The International Day of Zero Tolerance for Female Genital Mutilation, observed on 6 February, is dedicated to raising awareness of an extreme form of discrimination against women and girls.
Female genital mutilation, a procedure that involves altering or injuring female genitalia for non-medical reasons, is internationally recognised as a violation of the human rights of women. Yet 140 million girls and women alive today have undergone some form of FGM – and millions more around the world are at risk.
FGM reflects deep-rooted inequality between the sexes and violates rights to health, physical integrity and security, as well as the right to be free from torture and cruel, inhuman treatment. In some cases, women lose their right to life when the procedure results in death.
It is these rights that the United Nations-led International Day of Zero Tolerance for Female Genital Mutilation seeks to protect. "Health systems and health professionals are essential to the wellbeing of societies.

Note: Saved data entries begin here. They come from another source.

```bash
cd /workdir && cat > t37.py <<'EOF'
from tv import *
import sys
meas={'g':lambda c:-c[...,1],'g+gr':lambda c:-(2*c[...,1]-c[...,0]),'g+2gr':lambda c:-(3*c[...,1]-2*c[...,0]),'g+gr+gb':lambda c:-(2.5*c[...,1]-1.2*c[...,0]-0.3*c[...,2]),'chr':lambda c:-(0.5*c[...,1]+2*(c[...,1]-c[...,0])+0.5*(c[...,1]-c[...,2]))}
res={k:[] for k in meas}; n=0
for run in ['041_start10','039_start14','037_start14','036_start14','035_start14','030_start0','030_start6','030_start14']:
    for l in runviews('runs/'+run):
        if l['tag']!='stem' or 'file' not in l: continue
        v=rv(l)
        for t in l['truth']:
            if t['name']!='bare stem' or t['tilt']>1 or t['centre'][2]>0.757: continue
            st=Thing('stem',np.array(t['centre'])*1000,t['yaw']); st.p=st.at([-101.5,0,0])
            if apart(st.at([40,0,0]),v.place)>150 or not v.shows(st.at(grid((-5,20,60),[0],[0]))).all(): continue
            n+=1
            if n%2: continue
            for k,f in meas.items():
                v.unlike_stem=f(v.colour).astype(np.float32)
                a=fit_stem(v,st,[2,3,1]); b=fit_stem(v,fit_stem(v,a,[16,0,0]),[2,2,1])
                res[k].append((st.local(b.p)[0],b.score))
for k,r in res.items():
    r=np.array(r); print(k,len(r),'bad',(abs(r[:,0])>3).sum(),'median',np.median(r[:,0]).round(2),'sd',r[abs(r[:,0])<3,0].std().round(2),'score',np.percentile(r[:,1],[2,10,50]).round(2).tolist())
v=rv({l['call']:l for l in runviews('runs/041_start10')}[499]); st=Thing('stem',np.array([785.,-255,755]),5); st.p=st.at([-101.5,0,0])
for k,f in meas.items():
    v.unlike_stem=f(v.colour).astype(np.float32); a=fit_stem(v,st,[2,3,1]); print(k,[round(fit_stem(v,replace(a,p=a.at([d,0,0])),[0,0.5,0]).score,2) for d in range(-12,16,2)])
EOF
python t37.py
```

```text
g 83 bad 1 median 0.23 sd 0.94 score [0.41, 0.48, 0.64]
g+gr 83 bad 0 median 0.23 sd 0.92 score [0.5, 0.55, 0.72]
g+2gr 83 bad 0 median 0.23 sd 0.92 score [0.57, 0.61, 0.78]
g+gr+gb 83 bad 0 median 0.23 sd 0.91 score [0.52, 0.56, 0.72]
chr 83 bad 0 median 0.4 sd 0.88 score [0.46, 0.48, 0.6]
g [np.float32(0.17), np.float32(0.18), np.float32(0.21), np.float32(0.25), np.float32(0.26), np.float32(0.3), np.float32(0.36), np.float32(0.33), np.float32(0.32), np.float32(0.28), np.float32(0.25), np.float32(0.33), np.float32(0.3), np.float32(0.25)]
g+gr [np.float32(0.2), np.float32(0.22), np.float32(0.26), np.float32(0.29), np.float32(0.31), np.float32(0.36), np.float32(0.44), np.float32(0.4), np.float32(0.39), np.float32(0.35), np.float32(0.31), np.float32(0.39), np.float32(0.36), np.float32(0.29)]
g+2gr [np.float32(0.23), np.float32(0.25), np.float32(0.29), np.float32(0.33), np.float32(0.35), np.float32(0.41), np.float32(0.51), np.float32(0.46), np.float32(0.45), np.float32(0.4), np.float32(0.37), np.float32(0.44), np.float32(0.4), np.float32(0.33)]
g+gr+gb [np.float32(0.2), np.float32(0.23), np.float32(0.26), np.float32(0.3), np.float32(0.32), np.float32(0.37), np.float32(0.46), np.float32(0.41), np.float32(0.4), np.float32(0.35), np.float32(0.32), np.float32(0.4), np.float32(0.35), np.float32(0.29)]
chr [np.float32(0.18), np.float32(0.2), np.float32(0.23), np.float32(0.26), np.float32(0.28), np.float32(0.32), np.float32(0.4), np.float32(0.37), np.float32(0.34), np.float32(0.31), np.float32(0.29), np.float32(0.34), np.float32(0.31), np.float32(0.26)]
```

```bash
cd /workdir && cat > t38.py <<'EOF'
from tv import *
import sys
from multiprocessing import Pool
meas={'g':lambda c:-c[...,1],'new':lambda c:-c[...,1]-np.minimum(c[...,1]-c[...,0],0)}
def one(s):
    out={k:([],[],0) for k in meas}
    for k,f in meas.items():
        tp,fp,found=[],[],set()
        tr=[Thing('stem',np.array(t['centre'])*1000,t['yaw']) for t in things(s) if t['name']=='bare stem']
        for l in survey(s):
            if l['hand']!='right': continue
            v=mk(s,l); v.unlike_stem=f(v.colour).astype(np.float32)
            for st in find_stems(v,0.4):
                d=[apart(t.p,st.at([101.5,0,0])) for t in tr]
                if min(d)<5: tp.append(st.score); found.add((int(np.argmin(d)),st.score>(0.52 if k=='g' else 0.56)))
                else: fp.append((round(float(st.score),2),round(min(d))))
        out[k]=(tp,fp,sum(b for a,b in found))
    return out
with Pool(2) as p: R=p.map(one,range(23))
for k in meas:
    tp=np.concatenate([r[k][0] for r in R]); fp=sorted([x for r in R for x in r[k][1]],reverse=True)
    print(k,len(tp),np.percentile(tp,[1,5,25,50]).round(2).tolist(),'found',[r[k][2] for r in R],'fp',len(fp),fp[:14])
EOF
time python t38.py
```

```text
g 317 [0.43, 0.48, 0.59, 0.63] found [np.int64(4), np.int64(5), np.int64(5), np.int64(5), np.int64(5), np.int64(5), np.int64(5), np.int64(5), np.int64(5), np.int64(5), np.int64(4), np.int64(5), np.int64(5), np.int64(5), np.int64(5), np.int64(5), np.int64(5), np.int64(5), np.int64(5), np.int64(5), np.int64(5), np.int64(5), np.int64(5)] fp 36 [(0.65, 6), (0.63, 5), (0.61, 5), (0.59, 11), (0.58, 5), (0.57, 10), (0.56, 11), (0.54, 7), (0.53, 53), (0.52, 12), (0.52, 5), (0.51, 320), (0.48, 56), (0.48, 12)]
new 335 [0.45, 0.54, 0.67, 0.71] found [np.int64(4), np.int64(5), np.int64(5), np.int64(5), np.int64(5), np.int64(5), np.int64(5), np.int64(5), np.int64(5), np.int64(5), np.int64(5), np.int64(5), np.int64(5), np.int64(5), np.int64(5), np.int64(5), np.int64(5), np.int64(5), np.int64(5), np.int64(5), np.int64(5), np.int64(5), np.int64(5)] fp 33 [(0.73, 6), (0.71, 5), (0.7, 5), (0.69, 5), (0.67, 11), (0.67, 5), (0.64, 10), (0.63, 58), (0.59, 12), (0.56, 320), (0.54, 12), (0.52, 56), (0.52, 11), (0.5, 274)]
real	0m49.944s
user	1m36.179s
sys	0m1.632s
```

They provide credible, scientific and unbiased information that can help people protect themselves from violations of their rights," UN Secretary-General Ban Ki-moon said.
History of the day
On February 6 2003, Stella Obasanjo, the former first lady of Nigeria and spokesperson for the Campaign Against Female Genital Mutilation, made the official declaration on "Zero Tolerance to FGM" in Africa during a conference organised by the Inter-African Committee on Traditional Practices Affecting the Health of Women and Children.
The UN Sub-Commission on Human Rights adopted the day as an international awareness day.
Since the issue of FGM was brought to light, progress has been made in eliminating the procedure. Last year, the UK hosted the first Girl Summit, to galvanise international efforts to eradicate FGM and child marriage.